State v. Dooley

20 N.C. App. 85 | N.C. Ct. App. | 1973

HEDRICK, Judge.

Defendant’s Exceptions II, III, IV, V, and VI relate to the admission into evidence of the .22 caliber pistol found in defendant’s home and the statements allegedly made by him at the Police Station. First, defendant contends the gun was the product of an illegal search and seizure. We do not agree. *88In State v. Vestal, 278 N.C. 561, 180 S.E. 2d 755 (1971), we find the following:

“The owner of the premises may consent to a search thereof and thus waive the necessity of a valid search warrant so as to render the evidence obtained in the search competent, (citations omitted) To have such effect, the consent of the owner must be freely and intelligently given, without, coercion, duress, or fraud, and the burden is upon the State to prove that it was so, the presumption being against the waiver of fundamental constitutional rights. State v. Little, 270 N.C. 234, 154 S.E. 2d 61. However, the warnings required by Miranda v. Arizona, 384 U.S. 436, 86 S.Ct. 1602, 16 L.Ed. 2d 694, in order to make competent a confession made in custody, need not be given by officers before obtaining the consent of the owner to a search of his premises. State v. Craddock, 272 N.C. 160, 158 S.E. 2d 25.”

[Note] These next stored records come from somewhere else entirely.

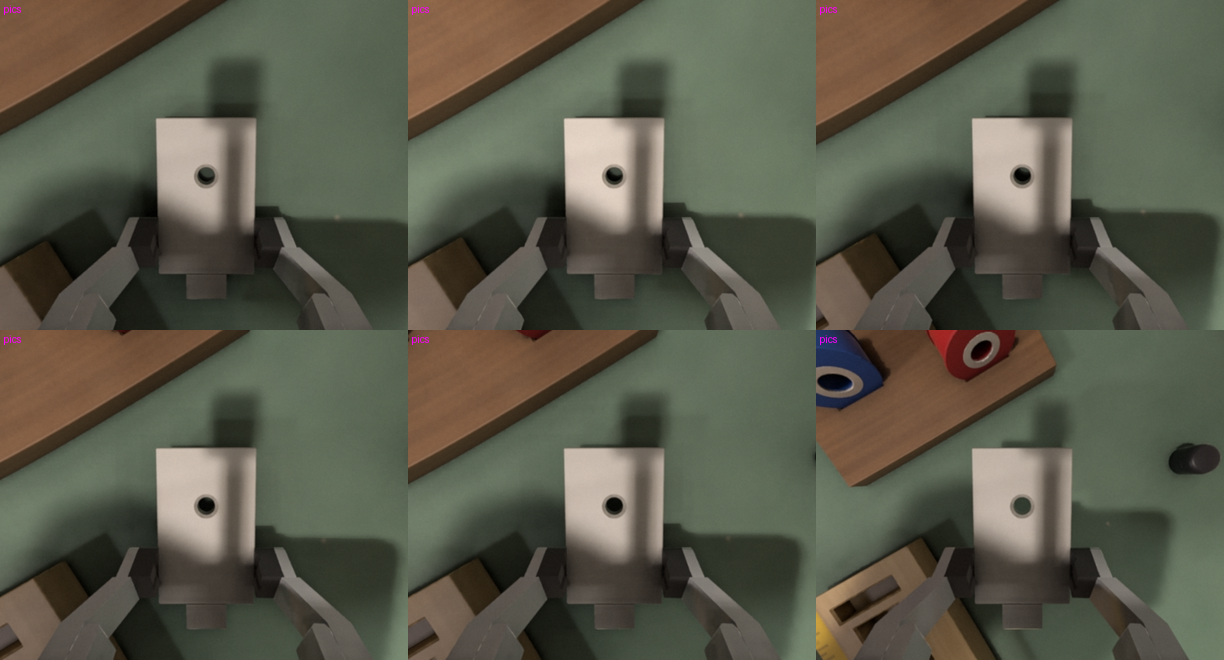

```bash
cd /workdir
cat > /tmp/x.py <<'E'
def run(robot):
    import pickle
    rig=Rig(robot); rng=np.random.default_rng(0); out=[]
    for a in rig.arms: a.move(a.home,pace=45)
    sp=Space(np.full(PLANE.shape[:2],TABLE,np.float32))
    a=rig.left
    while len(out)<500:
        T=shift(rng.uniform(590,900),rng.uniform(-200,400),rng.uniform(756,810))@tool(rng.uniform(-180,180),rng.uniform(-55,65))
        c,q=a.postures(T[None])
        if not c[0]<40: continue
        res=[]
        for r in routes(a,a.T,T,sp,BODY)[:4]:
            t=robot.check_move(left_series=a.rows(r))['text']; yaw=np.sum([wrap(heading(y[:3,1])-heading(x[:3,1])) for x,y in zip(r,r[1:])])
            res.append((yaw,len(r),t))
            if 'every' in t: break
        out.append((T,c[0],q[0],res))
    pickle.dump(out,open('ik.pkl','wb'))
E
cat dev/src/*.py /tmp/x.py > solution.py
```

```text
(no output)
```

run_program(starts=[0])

While the court did not conduct a voir dire and make specific findings as to whether the defendant’s consent to search his premises was voluntarily and understanding^ given, we think such a finding is implicit in the ruling on defendant’s objection to the admission of the gun in evidence. Immediately before the gun was offered into evidence, the court conducted a voir dire with respect to the admission of certain statements allegedly made by the defendant when he was arrested on his front porch. The record shows that the defendant was given the “Miranda” warnings and that he told the officers that the gun was in the house, “go get it.” The defendant accompanied the officers into his house and sat in the living room while the gun was retrieved from its hiding place under the pillow in the bedroom. Therefore, in our opinion, there is plenary, uncontroverted evidence in the record to sustain a finding that the defendant understanding^ and voluntarily gave the officers permission to retrieve the gun with which the crime was committed.

With respect to the admission into evidence of the inculpa-tory statements made by the defendant at the police station, he contends:

• “The court erred in allowing the statement by the defendant into evidence on the grounds that the. defendant was not properly warned of his rights and was not in a *89physical condition to voluntarily and knowingly waive his rights against self-incrimination.”

The record reveals that the defendant was arrested about 2:00 p.m. and taken to the police station where he made the statements challenged by these exceptions. Officer Bell testified:

“I had occasion to see the defendant at the City Hall. It would have been between 2:05 and 2:57, in that period of time — it was around — 2:15 or 2:57, in that period of time— approximately an hour. No officer was questioning him at that time, he was just sitting in there in the City Hall at the chair in the Detective Bureau and nobody was asking him anything at that time.”
“Mr. Dooley kept saying to the detectives, T killed the son-of-a-bitch.’ Stated that ‘Tow-head Thomas was no good.’
* * * The defendant was talking on his own, at that time.”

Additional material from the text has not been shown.